In this context, the backlog serves as a structuring element: the tasks it contains are prioritized according to their importance and processed step by step, often in fixed time-boxed iterations. This allows a team to deliver functional results continuously while still meeting agreed deadlines and budget constraints.

Types of Backlogs

In agile methodologies, different types of backlogs exist, depending on the framework used and the size of the organization.

In the Scrum framework, two central backlogs are distinguished. The Product Backlog represents the entire planned scope of functionality and value of a product from the user’s perspective and serves as the overarching basis for development. From this, a Sprint Backlog is derived for a defined iteration period and is jointly defined by the Product Owner and the development team. It describes the concrete scope of work for a single sprint.

In large-scale development environments involving multiple teams, such as those defined by the Scaled Agile Framework (SAFe), the backlog structure is further differentiated. A multi-level backlog model is used:

  • The Team Backlog contains implementation-ready work items for individual teams and functionally corresponds to the classic Product Backlog.
  • The Program Backlog is used at the program level and supports product management in steering and prioritizing the product lifecycle.
  • The Solution Backlog consolidates cross-cutting solution approaches, technical enablers, or components required to implement the Program Backlog.
  • The Portfolio Backlog includes approved and conceptually defined epics that are strategically relevant but not yet in active execution.

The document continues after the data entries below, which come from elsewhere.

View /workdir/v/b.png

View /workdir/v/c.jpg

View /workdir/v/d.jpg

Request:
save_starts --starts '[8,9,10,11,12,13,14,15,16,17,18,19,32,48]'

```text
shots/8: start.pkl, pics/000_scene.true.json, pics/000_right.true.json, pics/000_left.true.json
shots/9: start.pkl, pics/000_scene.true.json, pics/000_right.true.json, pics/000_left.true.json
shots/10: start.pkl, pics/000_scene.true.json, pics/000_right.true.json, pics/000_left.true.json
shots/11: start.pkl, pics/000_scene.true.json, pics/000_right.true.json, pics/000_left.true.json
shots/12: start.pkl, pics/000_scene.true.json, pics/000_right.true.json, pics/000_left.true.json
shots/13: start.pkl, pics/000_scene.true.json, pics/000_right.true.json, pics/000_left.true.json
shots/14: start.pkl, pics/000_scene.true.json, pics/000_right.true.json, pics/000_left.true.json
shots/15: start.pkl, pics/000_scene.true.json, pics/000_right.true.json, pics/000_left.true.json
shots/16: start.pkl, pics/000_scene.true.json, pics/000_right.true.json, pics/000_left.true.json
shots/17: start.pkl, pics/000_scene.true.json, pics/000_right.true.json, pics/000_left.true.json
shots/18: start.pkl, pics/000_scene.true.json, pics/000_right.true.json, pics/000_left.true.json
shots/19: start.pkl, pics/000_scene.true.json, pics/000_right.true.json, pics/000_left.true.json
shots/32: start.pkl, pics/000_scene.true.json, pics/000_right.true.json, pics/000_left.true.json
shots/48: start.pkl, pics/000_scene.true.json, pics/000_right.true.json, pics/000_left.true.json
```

Which backlog structure is appropriate depends largely on the organizational context. In environments with multiple development teams, dividing work into team-specific backlogs helps clearly separate responsibilities. If all participants work within a single team, a central backlog may be sufficient and can also serve as the basis for release planning.

What Are Backlog Items?

Backlogs contain different types of entries, known as backlog items. These may include, for example:

  • User story
  • Epic
  • Job story
  • Functional requirements
  • Quality requirements
  • Use case
  • Defect (bugs and errors)
  • Impediment

Ideally, each item includes a description, a priority, an effort estimate, and a statement of customer value. The higher the priority of an item, the more detailed its specification tends to be in practice. At the same time, higher priority increases the likelihood that the item will be addressed and implemented.

Benefits and Objectives

Using a backlog helps teams and organizations to:

  • make work items transparent,
  • set priorities in a clear and traceable way,
  • better manage scope, time, and budget, and
  • ensure delivery capability despite changing requirements.

As a result, the backlog makes a significant contribution to the predictability and quality of outcomes.

Distinction from Related Concepts

A backlog differs from traditional project plans or task lists due to its dynamic nature. While project plans usually reflect fixed timelines and sequences, a backlog remains deliberately open to change. Unlike a simple to-do list, a backlog is prioritized and strategically aligned.